On rainy days, I’m attired in a fluorescent yellow polyurethane poncho with retroreflective stripes by Galeton. I’ve acquired a waterproof Brite Lime Carhartt coat—accented with 3M Scotchlite Reflective Material—lined in black quilting, for the imminent winter.
If Safety Yellow becomes the unofficial color of the fall of 2020, it’s because pedestrians need what workers of high-impact jobs have needed all along: protective gear—while the streets swarm with bodies aboard various vehicles—everyone making a living.
7.
As long as we’re forced to subsist under capitalism—making a living to stay alive—we’ll never not be estranged from the objects of our labor, which range from tangible (Safety Yellow T-shirts) to intangible (dreams of workplace drama). Here, I’m attempting to diminish the alienation from mine—though the means of production remain increasingly obscure.

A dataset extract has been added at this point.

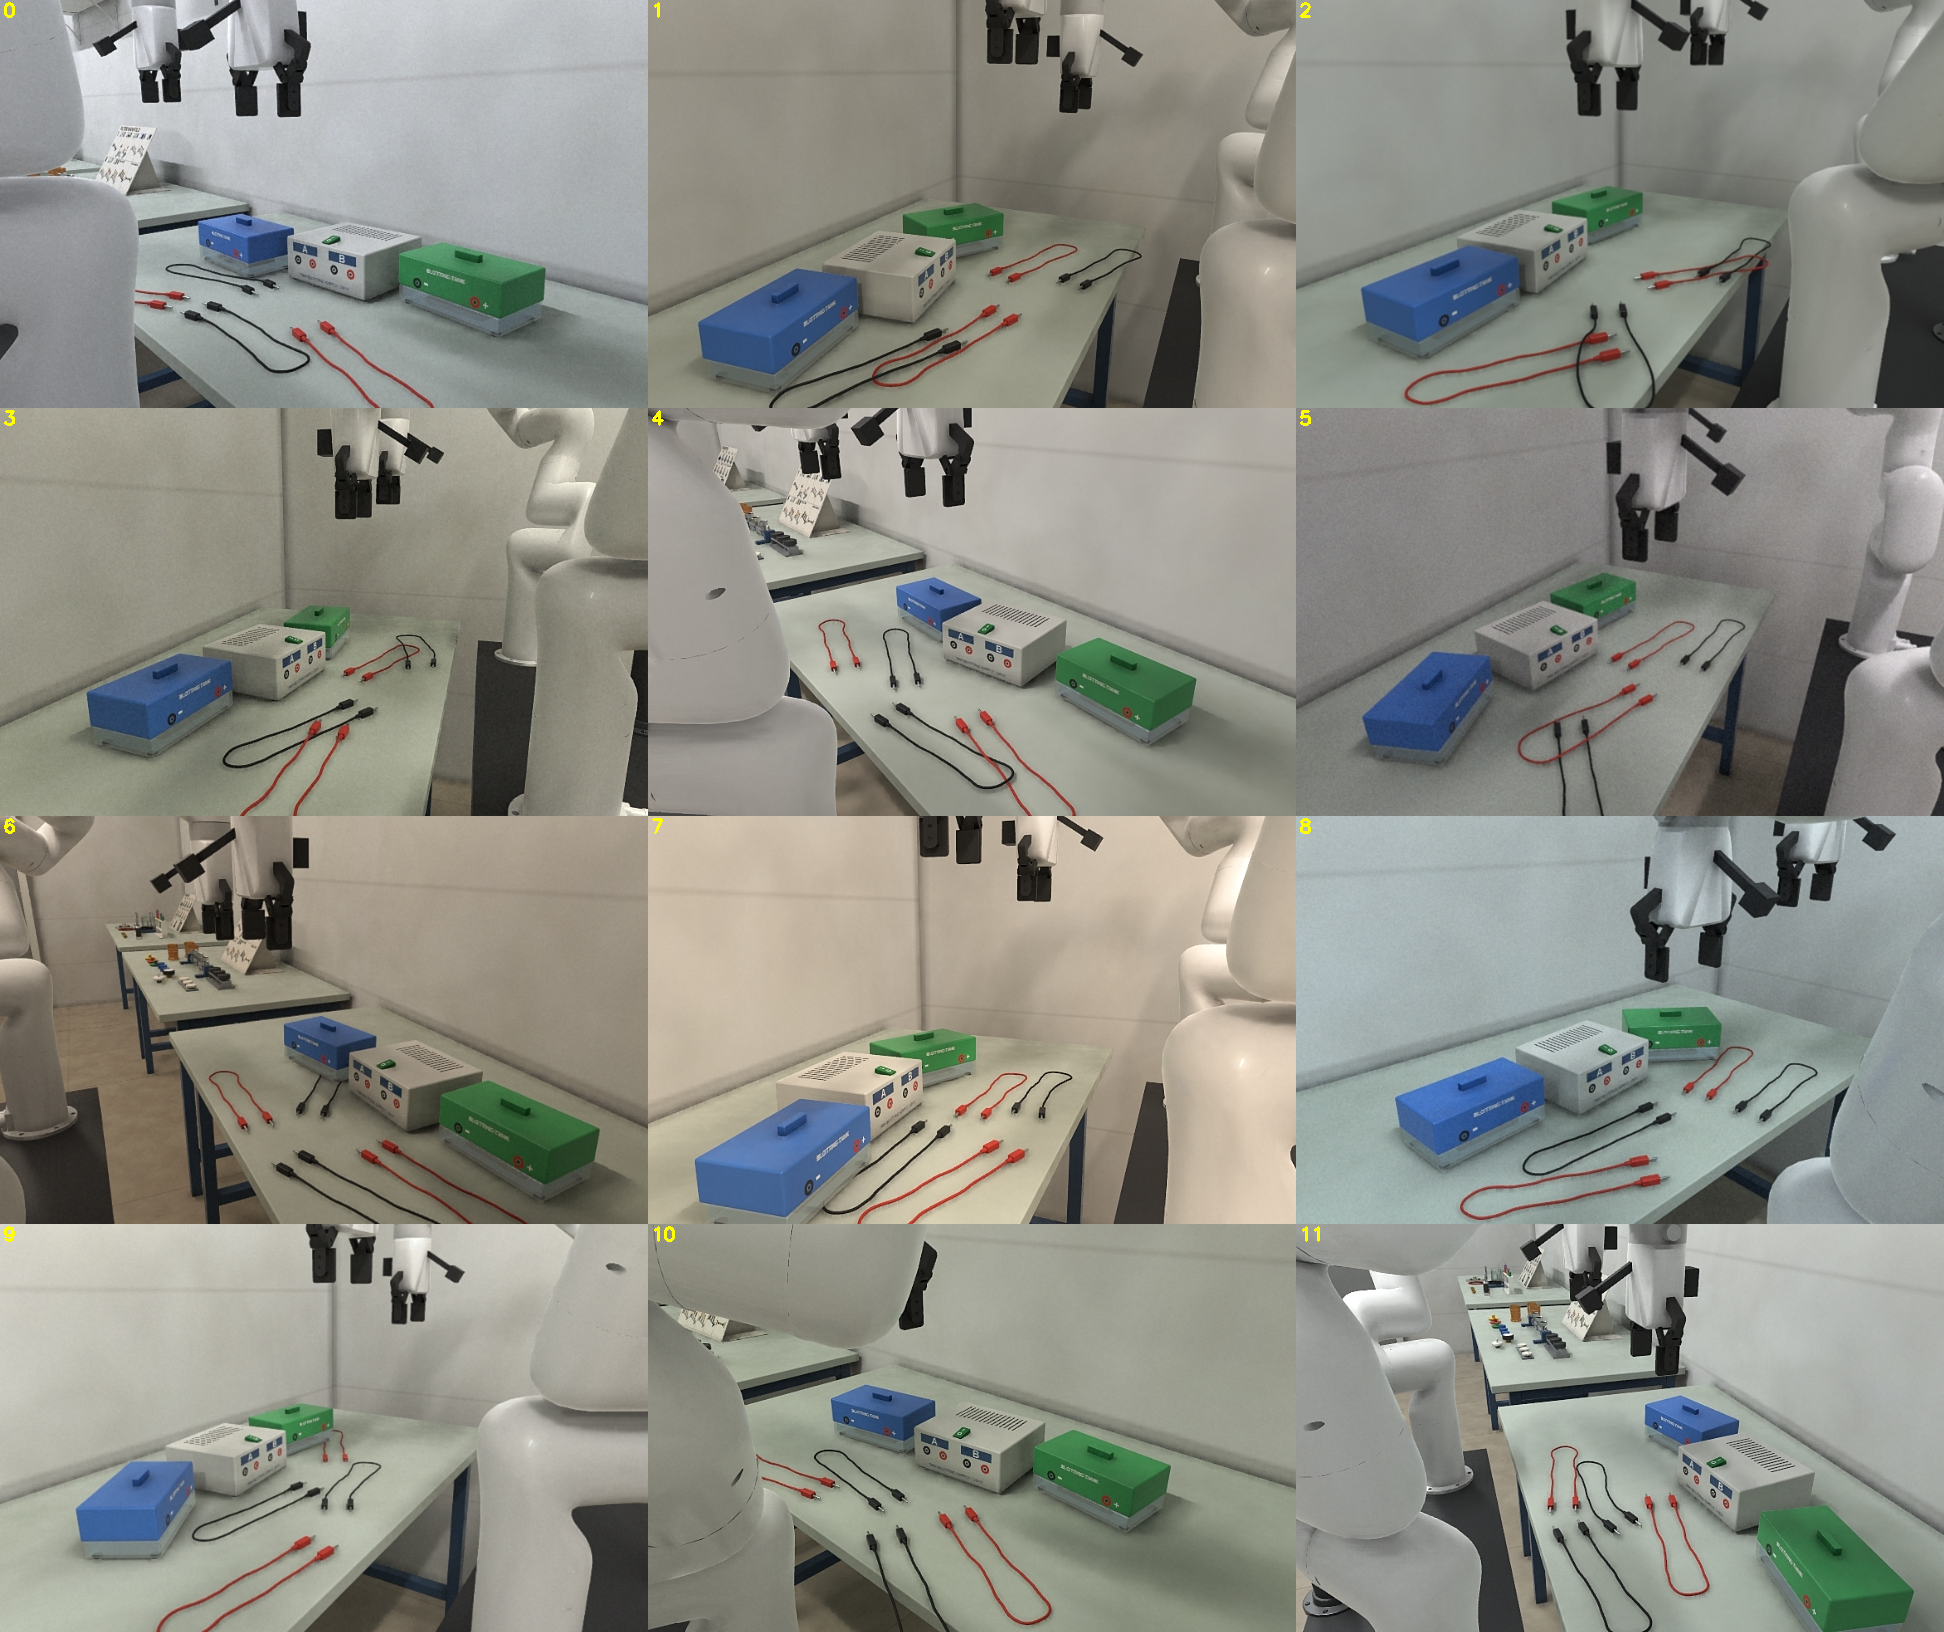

For instance, who planted, who farmed, who harvested the cotton that, by processes further obscured to me, manifested these fabrics—who dyed, who cut, who sewed these garments—for my safety? Who put their bodies in danger to do this labor?
8.
“That’s how you stay alive,” a stranger in all black recently told me, pointing at the Brite Lime jacket, as I bicycled by.
That’s how much we must love to live: We risk death for it.
—November 2020
Zachary Pace is a writer and editor in New York City whose work has appeared in BOMB, Bookforum, Boston Review, The Fanzine, Frieze magazine, the L Magazine, Literary Hub, the Los Angeles Review of Books, the PEN Poetry Series, and elsewhere.